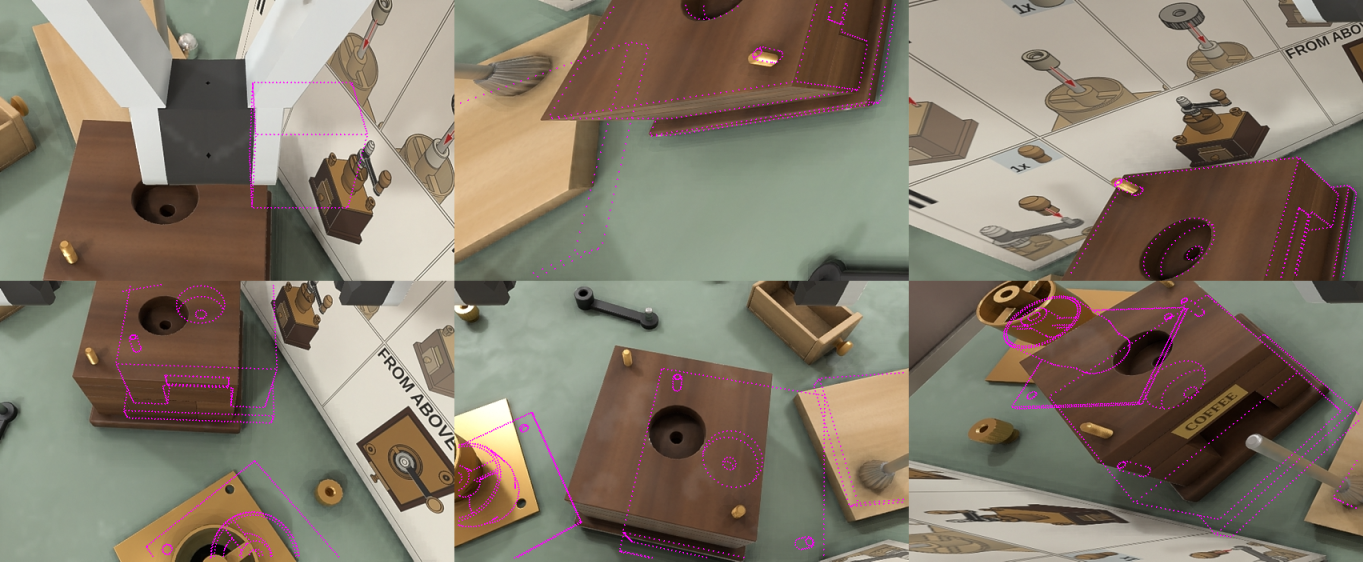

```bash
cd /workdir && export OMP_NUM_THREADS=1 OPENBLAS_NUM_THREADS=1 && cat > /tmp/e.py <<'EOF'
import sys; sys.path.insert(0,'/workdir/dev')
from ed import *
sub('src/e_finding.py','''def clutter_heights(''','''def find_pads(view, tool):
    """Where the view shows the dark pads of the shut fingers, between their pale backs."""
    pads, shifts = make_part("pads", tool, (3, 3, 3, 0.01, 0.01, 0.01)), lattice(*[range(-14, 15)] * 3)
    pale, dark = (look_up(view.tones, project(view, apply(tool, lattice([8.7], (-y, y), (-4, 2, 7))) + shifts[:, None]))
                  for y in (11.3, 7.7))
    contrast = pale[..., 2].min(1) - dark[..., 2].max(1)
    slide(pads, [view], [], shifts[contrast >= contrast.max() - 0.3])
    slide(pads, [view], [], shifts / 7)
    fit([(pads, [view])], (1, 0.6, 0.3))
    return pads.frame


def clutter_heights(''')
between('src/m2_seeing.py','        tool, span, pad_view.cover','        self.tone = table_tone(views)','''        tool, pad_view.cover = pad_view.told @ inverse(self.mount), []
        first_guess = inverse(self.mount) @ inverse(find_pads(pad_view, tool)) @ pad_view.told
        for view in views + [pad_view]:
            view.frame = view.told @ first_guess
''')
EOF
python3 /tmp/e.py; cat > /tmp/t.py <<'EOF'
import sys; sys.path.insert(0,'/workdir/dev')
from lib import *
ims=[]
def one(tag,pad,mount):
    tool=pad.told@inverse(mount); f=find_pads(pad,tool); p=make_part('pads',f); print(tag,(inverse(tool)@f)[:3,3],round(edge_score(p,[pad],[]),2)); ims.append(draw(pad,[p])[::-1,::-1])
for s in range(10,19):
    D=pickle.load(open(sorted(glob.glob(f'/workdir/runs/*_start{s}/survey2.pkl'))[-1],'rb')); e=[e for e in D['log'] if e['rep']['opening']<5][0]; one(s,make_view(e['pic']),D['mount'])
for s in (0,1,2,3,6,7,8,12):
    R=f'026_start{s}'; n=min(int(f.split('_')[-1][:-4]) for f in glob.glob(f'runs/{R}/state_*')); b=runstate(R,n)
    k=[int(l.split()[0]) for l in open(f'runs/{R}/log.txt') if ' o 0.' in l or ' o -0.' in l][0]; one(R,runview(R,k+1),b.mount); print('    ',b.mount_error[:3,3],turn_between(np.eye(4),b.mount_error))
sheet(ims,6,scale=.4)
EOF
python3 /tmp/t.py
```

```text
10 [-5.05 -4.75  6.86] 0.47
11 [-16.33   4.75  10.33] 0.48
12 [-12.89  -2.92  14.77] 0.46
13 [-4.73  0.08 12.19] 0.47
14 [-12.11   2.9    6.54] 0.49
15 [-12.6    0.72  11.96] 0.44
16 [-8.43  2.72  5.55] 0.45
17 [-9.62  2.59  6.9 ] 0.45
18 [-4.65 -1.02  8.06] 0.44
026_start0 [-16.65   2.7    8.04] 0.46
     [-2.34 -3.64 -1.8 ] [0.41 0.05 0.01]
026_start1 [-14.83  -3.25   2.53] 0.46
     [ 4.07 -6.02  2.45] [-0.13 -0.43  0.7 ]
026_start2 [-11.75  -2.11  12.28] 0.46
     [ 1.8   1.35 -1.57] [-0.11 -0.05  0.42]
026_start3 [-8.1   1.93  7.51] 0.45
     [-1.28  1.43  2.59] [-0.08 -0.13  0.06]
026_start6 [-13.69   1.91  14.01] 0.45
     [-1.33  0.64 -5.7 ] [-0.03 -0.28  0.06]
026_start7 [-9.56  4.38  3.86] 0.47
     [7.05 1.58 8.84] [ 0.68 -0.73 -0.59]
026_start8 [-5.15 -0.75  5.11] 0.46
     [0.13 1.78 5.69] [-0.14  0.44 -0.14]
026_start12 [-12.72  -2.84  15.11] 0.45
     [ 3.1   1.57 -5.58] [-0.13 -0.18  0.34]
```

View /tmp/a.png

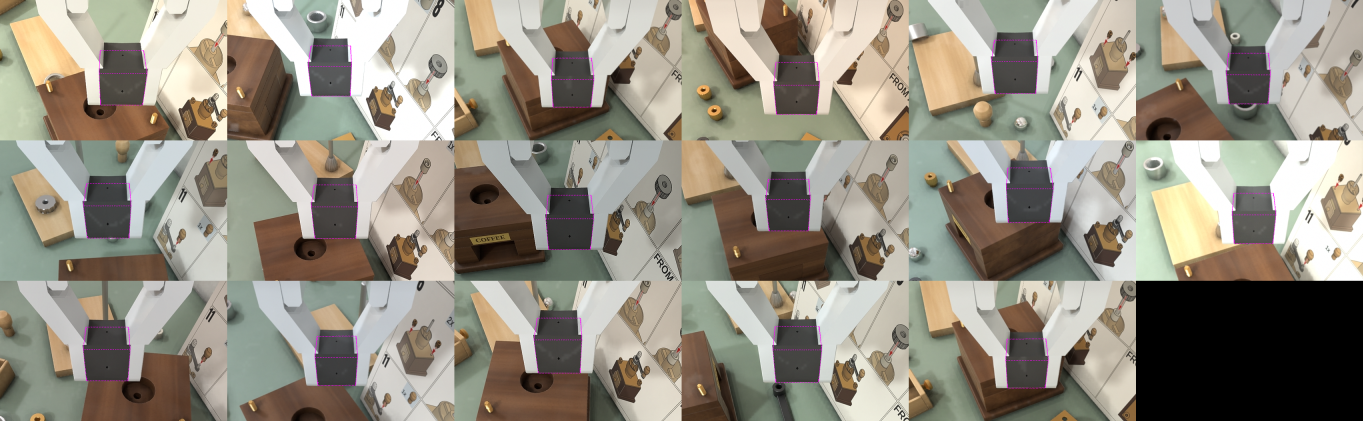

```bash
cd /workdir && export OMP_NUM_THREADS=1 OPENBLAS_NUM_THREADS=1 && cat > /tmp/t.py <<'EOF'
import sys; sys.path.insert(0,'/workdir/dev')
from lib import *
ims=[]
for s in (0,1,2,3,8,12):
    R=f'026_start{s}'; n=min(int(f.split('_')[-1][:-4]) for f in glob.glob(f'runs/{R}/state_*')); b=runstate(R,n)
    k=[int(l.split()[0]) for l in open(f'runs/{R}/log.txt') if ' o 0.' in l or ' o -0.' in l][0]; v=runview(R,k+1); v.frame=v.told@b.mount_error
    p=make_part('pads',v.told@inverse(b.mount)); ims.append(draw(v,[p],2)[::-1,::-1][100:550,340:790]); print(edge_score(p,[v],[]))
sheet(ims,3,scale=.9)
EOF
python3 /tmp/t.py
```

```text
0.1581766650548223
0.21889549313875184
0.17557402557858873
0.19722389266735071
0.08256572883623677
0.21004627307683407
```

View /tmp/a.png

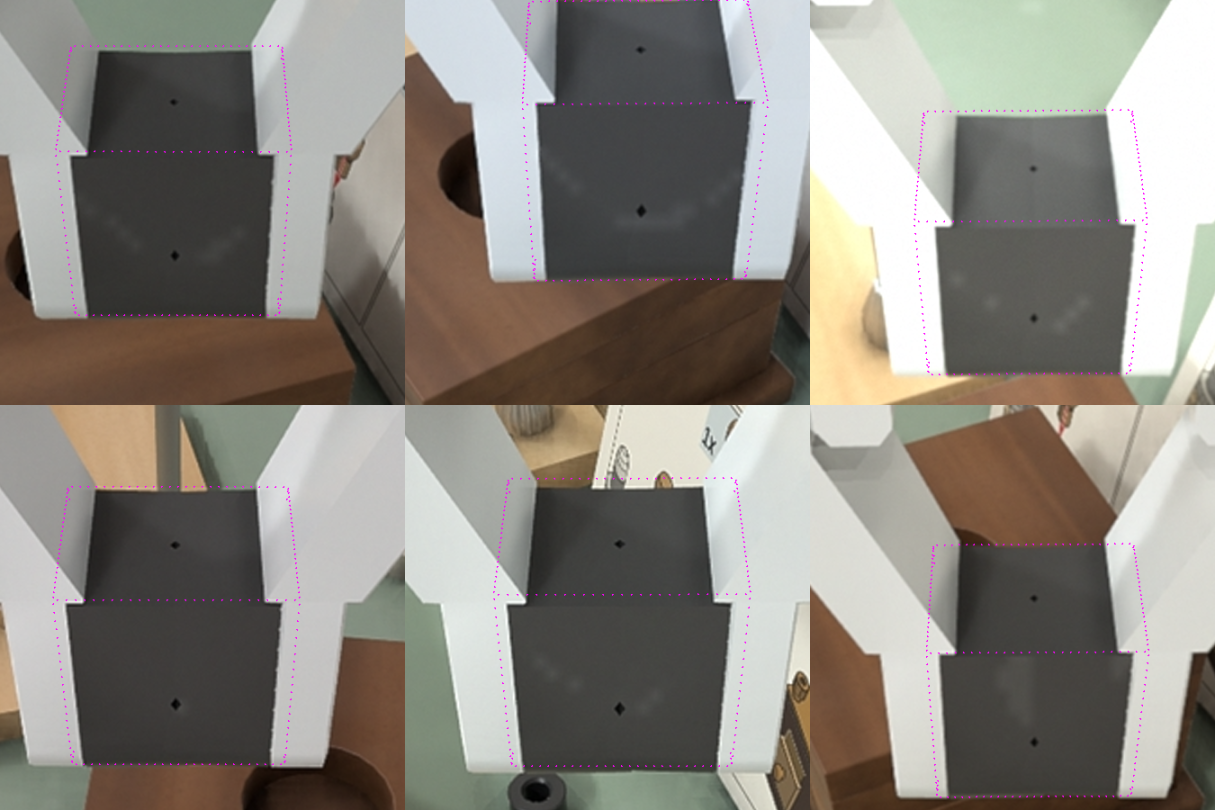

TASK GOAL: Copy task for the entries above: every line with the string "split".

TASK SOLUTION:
    R=f'026_start{s}'; n=min(int(f.split('_')[-1][:-4]) for f in glob.glob(f'runs/{R}/state_*')); b=runstate(R,n)
    k=[int(l.split()[0]) for l in open(f'runs/{R}/log.txt') if ' o 0.' in l or ' o -0.' in l][0]; one(R,runview(R,k+1),b.mount); print('    ',b.mount_error[:3,3],turn_between(np.eye(4),b.mount_error))
    R=f'026_start{s}'; n=min(int(f.split('_')[-1][:-4]) for f in glob.glob(f'runs/{R}/state_*')); b=runstate(R,n)
    k=[int(l.split()[0]) for l in open(f'runs/{R}/log.txt') if ' o 0.' in l or ' o -0.' in l][0]; v=runview(R,k+1); v.frame=v.told@b.mount_error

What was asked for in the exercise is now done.